Stuart Davis was born on December 7, 1892, in Philadelphia to Edward Wyatt Davis, art editor of The Philadelphia Press, and Helen Stuart Davis, sculptor.[3] Starting in 1909, Davis began his formal art training under Robert Henri, the leader of the Ashcan School, at the Robert Henri School of Art in New York under 1912.[3][4] During this time, Davis befriended painters John Sloan, Glenn Coleman and Henry Glintenkamp.[5]

In 1913, Davis was one of the youngest painters to exhibit in the Armory Show, where he displayed five watercolor paintings in the Ashcan school style.[6][7] In the show, Davis was exposed to the works of a number of artists including Vincent van Gogh, Henri Matisse, and Pablo Picasso. Davis became a committed "modern" artist and a major exponent of cubism and modernism in America.[6] He spent summers painting in Gloucester, Massachusetts, and made painting trips to Havana in 1918 and New Mexico in 1923.[6]

After spending several years emulating artists in the Armory Show, Davis started moving toward a signature style with his 1919 Self-Portrait, in the collection of the Amon Carter Museum of American Art.[8] In the 1920s he began his development into his mature style; painting abstract still lifes and landscapes. His use of contemporary subject matter such as cigarette packages and spark plug advertisements suggests a proto-pop art element to his work.[9] Among Davis' practices was his use of previous paintings. Elements of harbor scenes he painted in Gloucester, Massachusetts can be found in a number of subsequent works. Another practice was painting series, works with similar structures, but with altered colors or added geometric embellishments, essentially creating variations on a theme. Some commentators suggest that this aspect of his work parallels his love of jazz in which a basic chord structure is improvised upon by the musicians.

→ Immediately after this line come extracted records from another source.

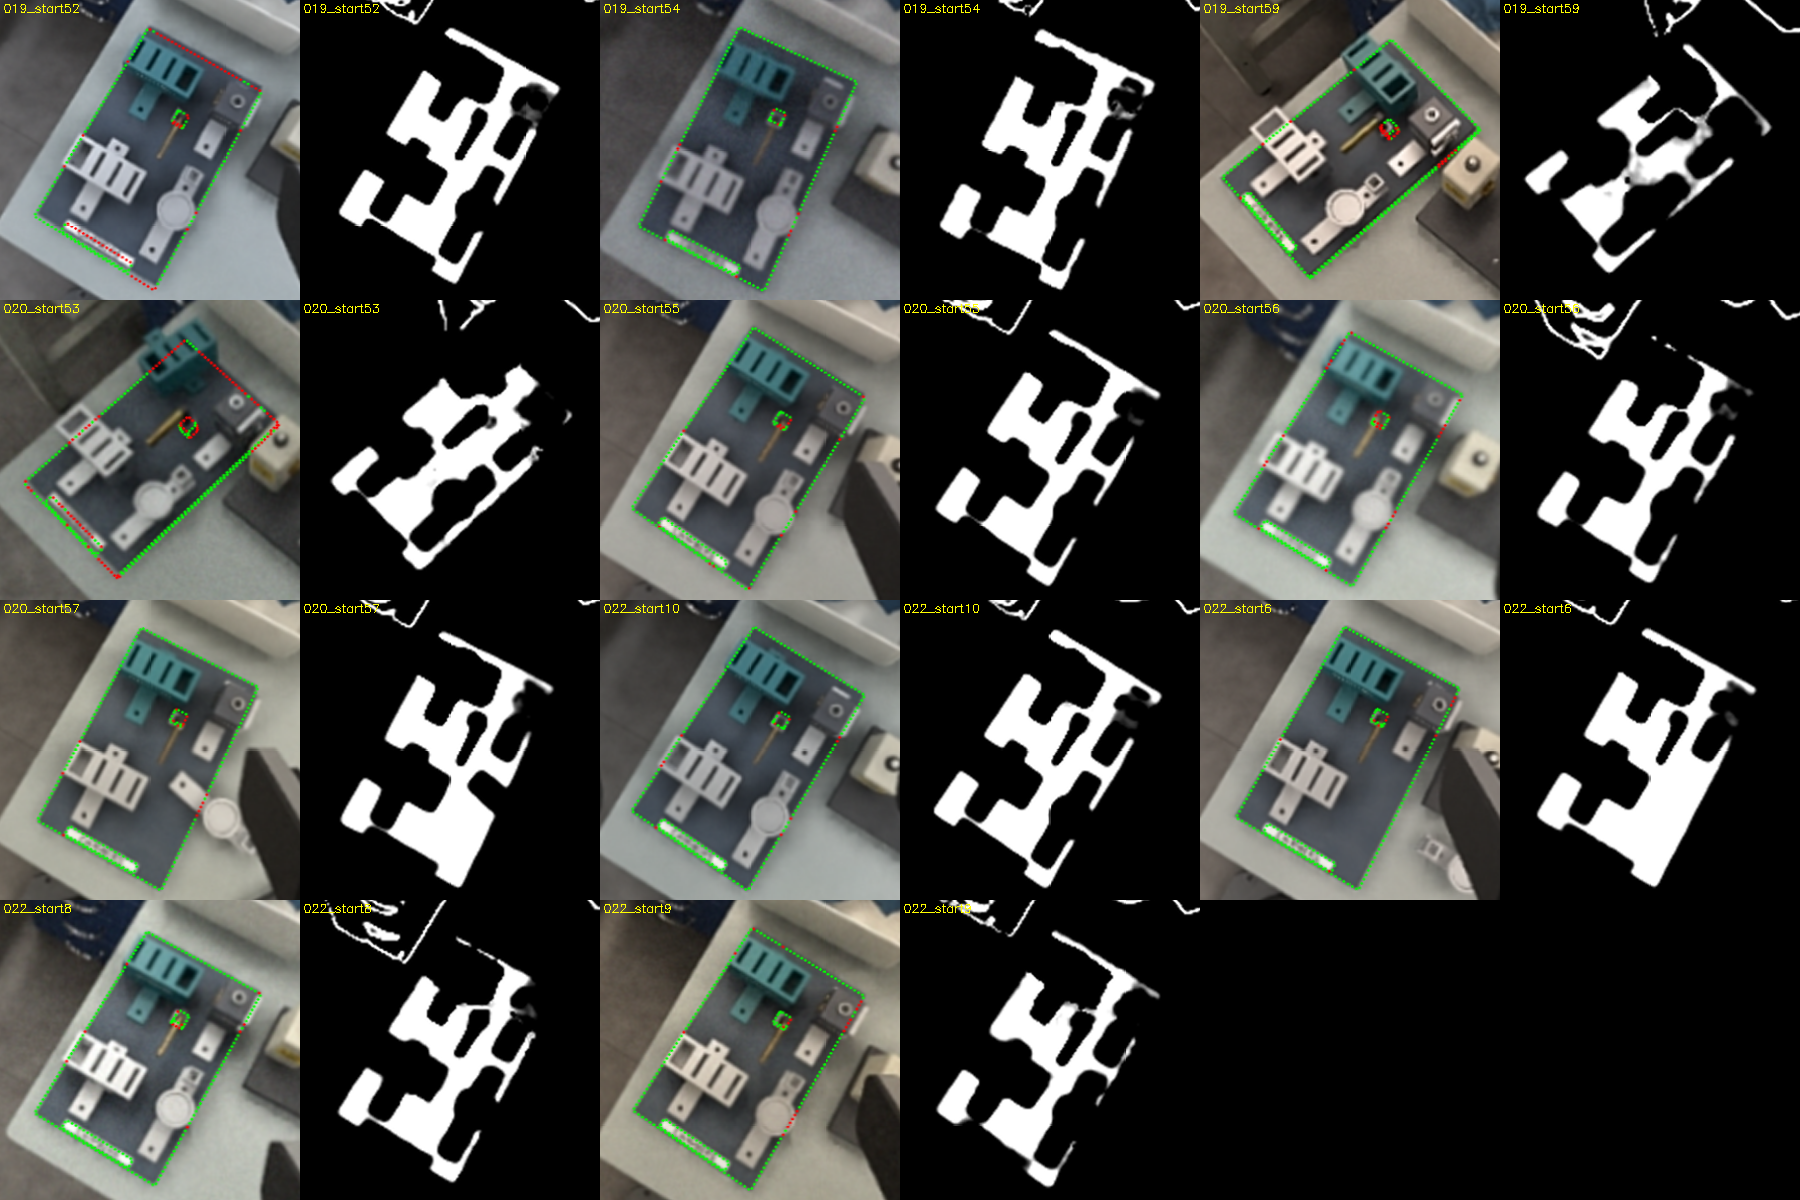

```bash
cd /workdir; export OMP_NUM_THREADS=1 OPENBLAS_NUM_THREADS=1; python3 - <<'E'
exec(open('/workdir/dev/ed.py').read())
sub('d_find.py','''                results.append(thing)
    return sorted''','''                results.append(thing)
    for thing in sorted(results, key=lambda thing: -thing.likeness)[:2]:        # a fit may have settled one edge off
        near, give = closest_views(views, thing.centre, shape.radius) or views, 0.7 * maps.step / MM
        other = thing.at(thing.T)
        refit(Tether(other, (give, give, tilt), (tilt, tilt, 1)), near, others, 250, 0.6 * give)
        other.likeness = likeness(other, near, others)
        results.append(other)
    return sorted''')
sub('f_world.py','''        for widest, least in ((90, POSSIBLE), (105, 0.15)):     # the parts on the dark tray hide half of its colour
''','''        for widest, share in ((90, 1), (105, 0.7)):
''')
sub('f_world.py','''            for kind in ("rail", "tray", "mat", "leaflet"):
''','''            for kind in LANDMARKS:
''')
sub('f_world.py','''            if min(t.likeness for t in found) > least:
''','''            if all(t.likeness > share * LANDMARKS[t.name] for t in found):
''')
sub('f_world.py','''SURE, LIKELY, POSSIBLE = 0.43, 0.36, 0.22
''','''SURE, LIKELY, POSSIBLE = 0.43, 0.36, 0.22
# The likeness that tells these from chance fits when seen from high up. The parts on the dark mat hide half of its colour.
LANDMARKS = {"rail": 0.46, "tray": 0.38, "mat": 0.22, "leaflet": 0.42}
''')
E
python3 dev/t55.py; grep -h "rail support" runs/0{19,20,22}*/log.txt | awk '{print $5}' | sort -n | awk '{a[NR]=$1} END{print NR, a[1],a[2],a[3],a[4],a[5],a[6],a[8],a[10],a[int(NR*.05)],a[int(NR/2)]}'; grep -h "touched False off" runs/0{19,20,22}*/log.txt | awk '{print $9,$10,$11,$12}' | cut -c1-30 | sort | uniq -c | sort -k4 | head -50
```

In 1928, he visited Paris, France for a year, where he painted street scenes. In 1929, while in Paris, he married his American girlfriend, Bessie Chosak.[10] In the 1930s, he became increasingly politically engaged; according to Cécile Whiting, Davis' goal was to "reconcile abstract art with Marxism and modern industrial society".[6] In 1934 he joined the Artists' Union; he was later elected its President.[6] In 1936 the American Artists' Congress elected him National Secretary. He painted murals for Federal Art Project of the Works Progress Administration that are influenced by his love of jazz.[6]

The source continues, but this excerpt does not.